Abestalhado - Sujeito com retardo mental, estado confusional ou dificuldade cognitiva.

Achaque - Somatizações.

Agonia - Aflição, ânsia, ansiedade.

Aloprado - Pessoa perturbada, em estado psicótico ou sob a ação de substâncias psicoativas.

Aluado - Louco.

Alucinado - Termo para estado psicótico, assim como louco, doido, maluco.

Amarelar - Ficar pálido, assustado, com medo.

Aperreado - Aperreado do juízo, teimoso, contrariado.

Ataque de nervos - Crise de ansiedade, histérica ou de pânico.

Atarantado - Perturbado.

Avoado - Distraído, adoidado, irrequieto.

Cachola - Cabeça.

Caduco - Idoso com demência.

Chilique - Desmaio, ataque de nervos.

Danado - Atacado de raiva, alienado.

Debiloide - Com retardo mental.

Demente - Pessoa com transtorno mental.

Dengo - Manha.

Desanuviar - Desabafar.

Desimpaciente - Ansioso, irritado.

Doideira - Transtorno mental.

Encorujar - Retrair-se, ocultar-se, mostrar-se tristonho, acabrunhado.

Enjoado - Antipático, aborrecido.

Fora do tino - Sem a capacidade de julgar e raciocinar.

Estrimilique - Crise mental ou comportamental, tremedeira.

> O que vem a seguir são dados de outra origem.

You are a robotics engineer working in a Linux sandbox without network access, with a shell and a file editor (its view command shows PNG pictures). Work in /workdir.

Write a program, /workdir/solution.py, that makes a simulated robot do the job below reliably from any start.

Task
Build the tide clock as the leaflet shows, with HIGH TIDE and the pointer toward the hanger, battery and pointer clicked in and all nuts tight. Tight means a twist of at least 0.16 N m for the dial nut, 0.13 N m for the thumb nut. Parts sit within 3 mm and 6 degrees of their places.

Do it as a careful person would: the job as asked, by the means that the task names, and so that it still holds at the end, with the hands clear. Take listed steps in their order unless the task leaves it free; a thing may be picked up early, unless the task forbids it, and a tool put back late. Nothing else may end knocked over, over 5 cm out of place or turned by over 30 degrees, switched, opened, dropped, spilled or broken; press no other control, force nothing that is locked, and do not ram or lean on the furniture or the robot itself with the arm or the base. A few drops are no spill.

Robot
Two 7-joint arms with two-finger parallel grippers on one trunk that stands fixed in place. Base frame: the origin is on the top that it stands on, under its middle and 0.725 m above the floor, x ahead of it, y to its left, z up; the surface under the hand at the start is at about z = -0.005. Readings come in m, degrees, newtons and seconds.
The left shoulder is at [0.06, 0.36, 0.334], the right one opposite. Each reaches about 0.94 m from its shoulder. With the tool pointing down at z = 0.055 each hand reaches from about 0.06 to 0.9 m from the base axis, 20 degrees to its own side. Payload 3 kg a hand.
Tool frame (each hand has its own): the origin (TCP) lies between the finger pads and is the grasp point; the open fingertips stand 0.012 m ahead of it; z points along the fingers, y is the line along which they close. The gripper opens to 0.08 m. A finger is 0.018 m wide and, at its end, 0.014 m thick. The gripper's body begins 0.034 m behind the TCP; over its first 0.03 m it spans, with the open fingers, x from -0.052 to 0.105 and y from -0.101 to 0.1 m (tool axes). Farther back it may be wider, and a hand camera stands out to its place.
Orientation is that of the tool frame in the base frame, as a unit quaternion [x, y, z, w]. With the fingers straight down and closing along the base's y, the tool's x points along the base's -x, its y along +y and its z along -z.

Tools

Faniquito - Ataque de nervos.

Fricote - Sintoma mental ou comportamental pouco sério e legítimo, algo que se faz para obter vantagem.

Gênio de cobra - Temperamento vingativo.

Jururu - Tristonho, pensativo.

Lelé - Louco, psicótico, com retardo mental ou com demência.

Piripaque - Desmaio, crise de ansiedade ou histérica.

Problema espiritual - Influência de espírito ruim, demônio, afastamento da fé.

Quengo - Cabeça.

Tã-tã da cabeça - Louco, com transtorno mental grave.

Zureta - Estonteado, atordoado, maluco.

Glossário extraído do livro Psicopatologia e semiologia dos transtornos mentais (2008), de Paulo Dalgalarrondo (Unicamp-São Paulo), baseado também em outros autores.